History of the Parish
The Parish of Eglwysilan was one of the parishes created in Llandaff Diocese sometime in the 12th Century. This was done under the structuring of the Roman Catholic Church in those days when the country was divided into areas or diocese and subdivided into parishes. It covered an area of more than 30,000 acres which extended from Rumney to Abercynon, including both Caerphilly and Llanfabon. The Parish church of St Ilan was built on Mynydd Eglwysilan; ideally situated to serve such an extensive area because it commanded both the Taff and Aber Valleys . It is likely that this was built on the site of an earlier chapel or cell from the age of the saints.
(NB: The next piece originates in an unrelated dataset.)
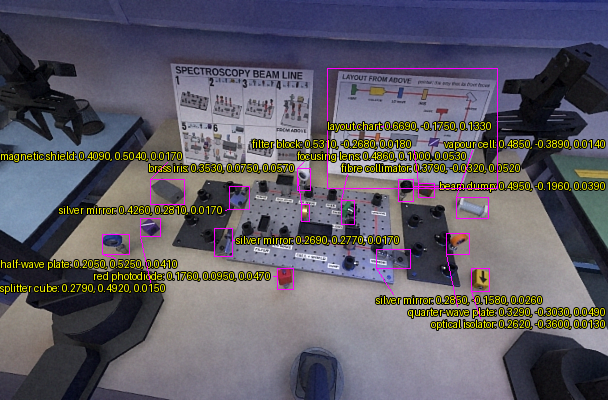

During the 6th Century, St. Cenydd established a Monastery in Caerphilly, and possibly an ancient church at Senghenydd 'Capel Y Cenydd'. In their choices of routes and sites for outlying churches, St. Catwg (St. Cadog) and his disciples from Llancarfan made use of Roman roads. One of these monks, following the route to Gelligaer, possibly set up a cell at Eglwysilan.
The Parish reduced in geographical size over the centuries with the development of industry in the Taff and Rhymney Valleys and is now a Parish of some 8,000 people serving all of the Aber Valley and including the villages of Abertridwr and Senghenydd together with the hamlets of Eglwysilan and Goeswen.
This is a diverse Parish made up of a post mining valley and hill farming communities and residential areas (less than 10miles from the centre of Cardiff ). New housing is being constructed on the Windsor Colliery Site in Abertridwr. Senghenydd is the site of the Universal Colliery where the biggest mining disaster in History took place in 1913 claiming the lives of 440 in the 'Senghenydd Explosion'. This in turn had followed another terrible explosion in 1901 claiming the lives of 78. The disasters are remembered in the Valley with the Mining Museum and the memorial at the entrance to Nant y Parc primary School.